Ma dernière fille Zoé s’était mariée l’année dernière et avait mis au monde une fille il y a quelques mois. Elle vivait avec son homme à Mécringes mais avait pour projet de revenir à Gault.

Le village en ce moment était assez agité comme d’ailleurs l’ensemble du territoire. Le Bonaparte venait de tordre le cou à la deuxième république et s’était fait empereur. Les uns disaient que c’était une pâle copie de son oncle, peut être mais en attendant le pouvoir c’était lui qui l’avait.

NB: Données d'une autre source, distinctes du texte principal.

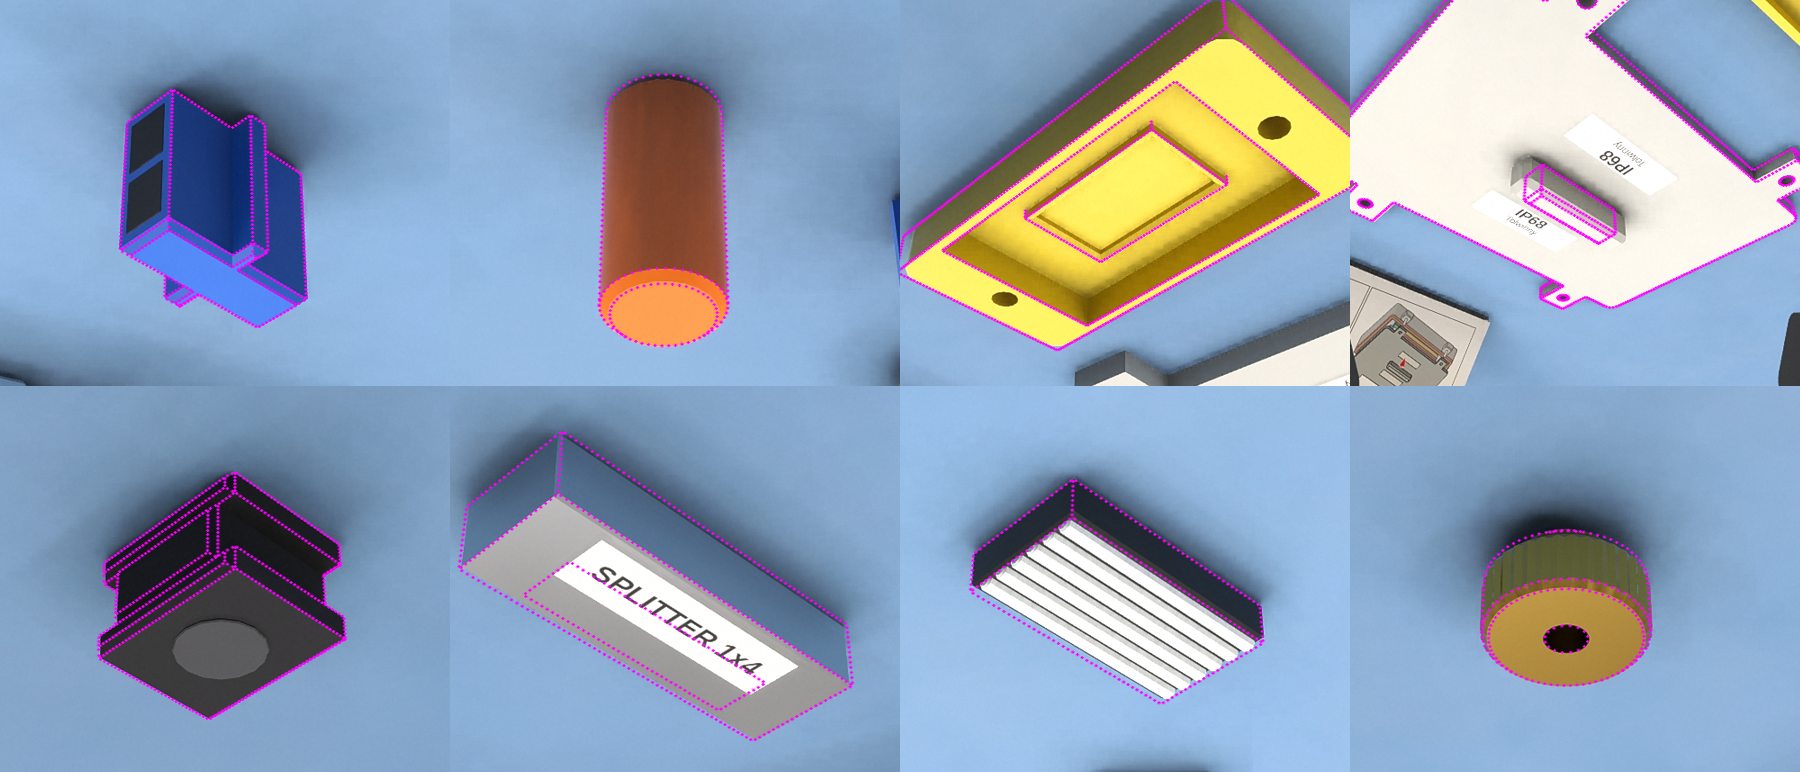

Notre fils de roi avait réussi le tour de force de se faire élire premier président de la république Française en 1848 et cela au suffrage universel, moi à l’occasion c’était la première fois que je votais. Pour cette première j’avais choisi Cavaignac sans d’ailleurs savoir réellement pourquoi.

Seulement voilà le Bonaparte il était gêné aux entournures par l’assemblée constituante qui apparemment votait les lois. Là j’étais, je dois le dire un peu perdu, mon gendre vint à mon secours en m’expliquant que c’était un peu comme dans un couple il fallait que les deux avancent dans la même direction.

C’était une assemblé un peu curaillonne, conservatrice disait Joseph, qui fit voter la loi Falloux. C’était une loi sur l’école avec obligation d’avoir une école de garçons pour les villages de 500 habitants et une école de filles pour ceux de plus de 800 habitants. C’était plutôt bien mais les esprits contestataires disaient que l’église avait repris le pouvoir sur l’enseignement. Là aussi c’était flou pour nous autres dans les campagnes.

Cette assemblée conservatrice avait limité aussi le suffrage universel, il faudrait savoir. Le problème ne se situait pas là, le Louis Napoléon voulait faire un deuxième mandat mais la constitution ne le permettait pas. Malgré tous ses efforts, il ne parvint pas à faire réviser cette partie gênante pour lui. Alors pourquoi s’embêter lui et son demi frère bâtard avec quelques affidés, ils firent leur coup. Ce ne fut l’affaire que de quelques milliers de morts, absolument rien. On en emprisonna quelques milliers d’autres, certains s’exilèrent et le tour fut joué. On vota le 21 décembre et comme presque tout le monde je votais oui. Vive l’empereur et vive l’empereur, je lançais mon chapeau en l’air, alors que mes gendres tiraient la gueule, sauf le Joseph qui avec son prénom de Napoléon aurait bien refait Austerlitz.

Ce fut le jour du vote que la Clémentine nous lâcha son petit, on fit une belle fête, un empereur et une pisseuse qu’on nomma Joséphine.